The state of Oklahoma launched a program last summer to help low-income families keep their students in private schools. The Stay in School Fund tuition assistance program, launched by Governor Kevin Stitt in July, is said to have exceeded expectations in ensuring low-income families who suffered a COVID-19 related job loss or demonstrated financial challenges could keep their child in their learning environment.
"Our Stay in School program has successfully supported more low-income children and their families than officials predicted for a fraction of the cost,” said Gov. Stitt. “By ensuring these children could remain within their educational support system amidst a global pandemic, we have provided critical stability for families who need it most.”
The governor's office provided a press release about the program, which included personal testimonies from three Oklahoma families about how the program impacted them. Those statements are included below.

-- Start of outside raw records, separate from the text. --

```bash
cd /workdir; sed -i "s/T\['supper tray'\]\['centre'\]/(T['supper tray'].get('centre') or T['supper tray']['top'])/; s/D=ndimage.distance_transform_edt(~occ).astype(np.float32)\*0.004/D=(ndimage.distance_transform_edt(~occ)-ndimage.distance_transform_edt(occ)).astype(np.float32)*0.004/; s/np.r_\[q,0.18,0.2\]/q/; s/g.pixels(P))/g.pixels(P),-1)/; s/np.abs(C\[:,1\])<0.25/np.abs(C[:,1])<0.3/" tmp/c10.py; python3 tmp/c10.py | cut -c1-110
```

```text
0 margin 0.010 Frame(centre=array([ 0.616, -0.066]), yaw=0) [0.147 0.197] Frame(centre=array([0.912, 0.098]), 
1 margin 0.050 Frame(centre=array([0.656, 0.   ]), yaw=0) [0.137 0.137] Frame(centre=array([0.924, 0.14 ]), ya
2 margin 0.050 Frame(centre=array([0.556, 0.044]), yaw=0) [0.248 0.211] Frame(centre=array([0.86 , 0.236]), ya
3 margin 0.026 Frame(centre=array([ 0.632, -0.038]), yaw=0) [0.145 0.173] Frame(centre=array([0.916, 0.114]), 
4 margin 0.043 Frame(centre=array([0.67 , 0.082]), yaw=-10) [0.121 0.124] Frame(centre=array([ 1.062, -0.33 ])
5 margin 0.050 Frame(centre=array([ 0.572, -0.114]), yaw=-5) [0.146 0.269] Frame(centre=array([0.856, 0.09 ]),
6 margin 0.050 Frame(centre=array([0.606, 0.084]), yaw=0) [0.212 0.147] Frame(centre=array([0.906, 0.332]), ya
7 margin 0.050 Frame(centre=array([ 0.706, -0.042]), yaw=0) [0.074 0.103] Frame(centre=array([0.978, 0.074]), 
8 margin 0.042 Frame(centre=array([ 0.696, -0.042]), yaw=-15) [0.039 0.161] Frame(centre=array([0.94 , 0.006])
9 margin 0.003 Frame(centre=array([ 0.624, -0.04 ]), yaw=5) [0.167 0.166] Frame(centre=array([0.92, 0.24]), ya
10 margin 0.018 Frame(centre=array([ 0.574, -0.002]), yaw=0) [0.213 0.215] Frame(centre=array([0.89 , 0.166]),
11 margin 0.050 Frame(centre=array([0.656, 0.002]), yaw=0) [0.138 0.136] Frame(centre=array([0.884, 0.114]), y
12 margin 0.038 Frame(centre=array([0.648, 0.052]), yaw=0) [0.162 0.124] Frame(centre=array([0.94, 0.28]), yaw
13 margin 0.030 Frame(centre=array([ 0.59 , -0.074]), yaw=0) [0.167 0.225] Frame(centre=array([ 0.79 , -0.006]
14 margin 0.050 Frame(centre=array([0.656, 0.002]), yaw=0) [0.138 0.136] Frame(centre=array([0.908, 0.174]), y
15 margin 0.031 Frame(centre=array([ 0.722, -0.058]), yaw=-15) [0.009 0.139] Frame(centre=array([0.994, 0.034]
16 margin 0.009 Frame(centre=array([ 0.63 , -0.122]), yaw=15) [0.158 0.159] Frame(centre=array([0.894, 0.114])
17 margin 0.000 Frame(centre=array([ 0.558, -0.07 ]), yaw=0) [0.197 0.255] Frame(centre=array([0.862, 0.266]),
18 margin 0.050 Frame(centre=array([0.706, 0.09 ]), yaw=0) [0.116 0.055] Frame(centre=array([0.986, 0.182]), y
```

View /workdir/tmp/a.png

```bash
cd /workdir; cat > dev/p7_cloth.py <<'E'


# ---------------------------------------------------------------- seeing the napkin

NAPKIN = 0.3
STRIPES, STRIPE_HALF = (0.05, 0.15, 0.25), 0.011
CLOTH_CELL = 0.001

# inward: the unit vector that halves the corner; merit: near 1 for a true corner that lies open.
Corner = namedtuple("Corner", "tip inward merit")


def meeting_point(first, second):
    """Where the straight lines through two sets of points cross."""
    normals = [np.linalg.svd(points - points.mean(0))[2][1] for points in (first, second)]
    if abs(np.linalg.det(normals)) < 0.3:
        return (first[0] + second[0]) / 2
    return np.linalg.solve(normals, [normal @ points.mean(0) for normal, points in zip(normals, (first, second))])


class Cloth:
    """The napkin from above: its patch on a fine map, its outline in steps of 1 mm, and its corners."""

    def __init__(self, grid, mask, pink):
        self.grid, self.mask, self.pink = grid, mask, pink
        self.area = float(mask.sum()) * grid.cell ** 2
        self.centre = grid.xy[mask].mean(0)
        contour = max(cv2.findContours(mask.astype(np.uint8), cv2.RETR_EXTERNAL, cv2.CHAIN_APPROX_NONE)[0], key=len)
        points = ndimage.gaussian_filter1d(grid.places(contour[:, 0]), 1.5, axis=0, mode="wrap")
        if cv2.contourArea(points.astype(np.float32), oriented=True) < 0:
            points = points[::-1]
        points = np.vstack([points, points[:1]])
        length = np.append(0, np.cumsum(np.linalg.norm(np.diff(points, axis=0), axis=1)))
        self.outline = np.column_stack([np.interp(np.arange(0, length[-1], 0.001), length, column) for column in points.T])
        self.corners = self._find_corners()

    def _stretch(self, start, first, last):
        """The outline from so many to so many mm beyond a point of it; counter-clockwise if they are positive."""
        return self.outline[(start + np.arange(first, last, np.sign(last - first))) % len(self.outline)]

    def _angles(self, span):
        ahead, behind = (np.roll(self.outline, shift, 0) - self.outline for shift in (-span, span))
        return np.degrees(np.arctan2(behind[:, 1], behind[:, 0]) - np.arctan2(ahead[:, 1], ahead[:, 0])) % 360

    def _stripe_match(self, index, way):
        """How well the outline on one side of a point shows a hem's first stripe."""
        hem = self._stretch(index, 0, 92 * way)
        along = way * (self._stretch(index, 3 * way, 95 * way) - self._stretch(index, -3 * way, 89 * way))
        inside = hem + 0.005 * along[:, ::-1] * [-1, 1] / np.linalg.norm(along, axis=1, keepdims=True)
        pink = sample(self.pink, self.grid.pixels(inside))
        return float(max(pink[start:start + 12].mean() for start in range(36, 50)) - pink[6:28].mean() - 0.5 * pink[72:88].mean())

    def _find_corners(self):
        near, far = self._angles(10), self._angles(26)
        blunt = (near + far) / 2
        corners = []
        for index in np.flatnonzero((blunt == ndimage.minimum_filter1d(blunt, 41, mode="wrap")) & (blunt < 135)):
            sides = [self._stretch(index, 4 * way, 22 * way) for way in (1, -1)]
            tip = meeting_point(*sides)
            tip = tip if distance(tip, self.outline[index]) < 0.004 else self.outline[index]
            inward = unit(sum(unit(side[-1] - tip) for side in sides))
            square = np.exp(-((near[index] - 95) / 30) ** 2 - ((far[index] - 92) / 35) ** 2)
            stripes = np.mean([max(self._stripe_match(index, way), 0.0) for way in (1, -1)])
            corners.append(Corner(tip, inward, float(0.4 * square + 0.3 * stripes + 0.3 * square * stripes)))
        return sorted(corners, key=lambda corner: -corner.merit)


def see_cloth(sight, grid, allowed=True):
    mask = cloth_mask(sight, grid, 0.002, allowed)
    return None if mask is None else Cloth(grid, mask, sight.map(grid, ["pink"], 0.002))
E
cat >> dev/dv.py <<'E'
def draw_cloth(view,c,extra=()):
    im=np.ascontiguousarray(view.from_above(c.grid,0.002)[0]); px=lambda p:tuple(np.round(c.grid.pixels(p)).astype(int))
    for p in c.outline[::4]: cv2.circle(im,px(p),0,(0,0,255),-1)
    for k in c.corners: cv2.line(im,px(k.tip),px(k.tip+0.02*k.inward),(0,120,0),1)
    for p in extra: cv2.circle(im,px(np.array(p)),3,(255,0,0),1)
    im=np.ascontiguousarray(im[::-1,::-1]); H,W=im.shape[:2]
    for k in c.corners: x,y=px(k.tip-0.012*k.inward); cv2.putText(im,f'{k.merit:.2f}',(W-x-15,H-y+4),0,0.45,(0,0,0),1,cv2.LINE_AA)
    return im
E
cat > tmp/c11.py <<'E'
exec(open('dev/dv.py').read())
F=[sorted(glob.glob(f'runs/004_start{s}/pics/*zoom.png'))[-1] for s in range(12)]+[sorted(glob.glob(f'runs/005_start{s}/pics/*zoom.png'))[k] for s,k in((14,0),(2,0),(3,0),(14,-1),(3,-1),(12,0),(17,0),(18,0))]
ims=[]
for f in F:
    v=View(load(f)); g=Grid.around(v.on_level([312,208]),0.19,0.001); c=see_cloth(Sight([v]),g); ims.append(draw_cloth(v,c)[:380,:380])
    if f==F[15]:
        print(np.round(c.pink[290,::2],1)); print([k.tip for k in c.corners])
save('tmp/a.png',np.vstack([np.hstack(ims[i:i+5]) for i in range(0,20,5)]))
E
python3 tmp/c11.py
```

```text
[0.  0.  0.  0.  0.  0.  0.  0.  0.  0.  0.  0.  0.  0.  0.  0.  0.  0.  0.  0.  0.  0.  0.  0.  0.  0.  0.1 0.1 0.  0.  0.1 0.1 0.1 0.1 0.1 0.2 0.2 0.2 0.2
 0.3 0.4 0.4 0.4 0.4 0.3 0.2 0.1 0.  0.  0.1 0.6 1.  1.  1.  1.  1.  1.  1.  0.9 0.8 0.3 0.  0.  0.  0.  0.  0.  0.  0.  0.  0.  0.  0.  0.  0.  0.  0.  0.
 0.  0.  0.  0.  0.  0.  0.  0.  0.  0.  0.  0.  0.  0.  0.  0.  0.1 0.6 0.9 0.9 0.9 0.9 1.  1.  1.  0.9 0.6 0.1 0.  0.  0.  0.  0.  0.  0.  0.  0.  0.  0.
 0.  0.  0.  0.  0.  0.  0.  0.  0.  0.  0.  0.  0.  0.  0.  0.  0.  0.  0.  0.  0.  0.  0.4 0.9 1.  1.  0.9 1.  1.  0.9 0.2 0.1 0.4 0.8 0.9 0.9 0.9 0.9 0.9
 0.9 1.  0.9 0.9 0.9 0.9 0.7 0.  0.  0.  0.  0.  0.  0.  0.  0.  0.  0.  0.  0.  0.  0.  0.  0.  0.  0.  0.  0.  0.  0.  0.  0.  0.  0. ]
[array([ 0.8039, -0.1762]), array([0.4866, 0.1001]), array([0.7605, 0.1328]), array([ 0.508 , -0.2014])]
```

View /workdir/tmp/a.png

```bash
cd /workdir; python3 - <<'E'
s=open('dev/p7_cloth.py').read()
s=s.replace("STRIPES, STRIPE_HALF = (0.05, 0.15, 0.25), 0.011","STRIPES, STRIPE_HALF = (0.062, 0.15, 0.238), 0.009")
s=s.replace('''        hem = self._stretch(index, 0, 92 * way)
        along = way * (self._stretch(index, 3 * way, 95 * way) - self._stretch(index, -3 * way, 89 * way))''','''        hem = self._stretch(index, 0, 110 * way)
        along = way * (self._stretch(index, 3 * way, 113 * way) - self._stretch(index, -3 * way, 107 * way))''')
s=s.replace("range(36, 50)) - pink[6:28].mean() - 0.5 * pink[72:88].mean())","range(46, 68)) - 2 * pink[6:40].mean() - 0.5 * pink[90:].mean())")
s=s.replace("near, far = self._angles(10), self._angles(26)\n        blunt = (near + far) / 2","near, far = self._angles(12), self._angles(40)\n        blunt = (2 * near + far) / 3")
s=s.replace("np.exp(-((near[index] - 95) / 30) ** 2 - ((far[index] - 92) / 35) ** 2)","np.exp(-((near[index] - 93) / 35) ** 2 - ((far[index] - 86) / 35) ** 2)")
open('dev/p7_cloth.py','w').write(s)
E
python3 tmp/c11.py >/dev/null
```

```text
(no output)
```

“I am a single mother of two who attend a Christian school. As is, I struggle to send them there, but I make the sacrifices necessary because I think Christian education is important. I work two jobs, which both have been very much affected by the COVID-19 pandemic. With everything that’s happened, I knew I couldn’t afford tuition. I am more than grateful to have been given the opportunity for my kids to stay in their school and have some sense of normalcy." – Josephine Shaw, mother of Stay in School Fund students
“Without Governor Stitt’s support and the generosity of the ‘Stay in School fund’ program, my daughter would have not been able to continue her education within the private school sector. Due to a recent terminal diagnosis, my family has had a sudden shift in all areas, but thanks to Governor Stitt and his God-fearing heart, my daughter did not have to take a sudden shift in her education, teachers, and friends. No amount of gratitude can suffice.” – Teresa Ponce, mother of a Stay in School Fund student
“Our family came here to Oklahoma due to business opportunities, but COVID lent to further difficulty as we, like many, had to close one business and I lost one of my two part-time jobs. Your grant program came at just the right time for our family. We were so thankful to have been given the opportunity to apply. When we learned we had been approved, it lifted a huge weight. We truly appreciate Governor Stitt for advocating for our kids. From a full heart, we can’t say ‘thank you’ enough!” – Dawn Hughes, mother of a Stay in School Fund student
The Stay in School Fund program used $10 million from the Governor’s Emergency Education Relief Fund, provided through the federal CARES Act, to help stabilize Oklahoma’s education system and reduce Adverse Childhood Experiences by providing temporary funds to students currently attending private schools whose continued attendance was threatened by the financial fallout of COVID-19.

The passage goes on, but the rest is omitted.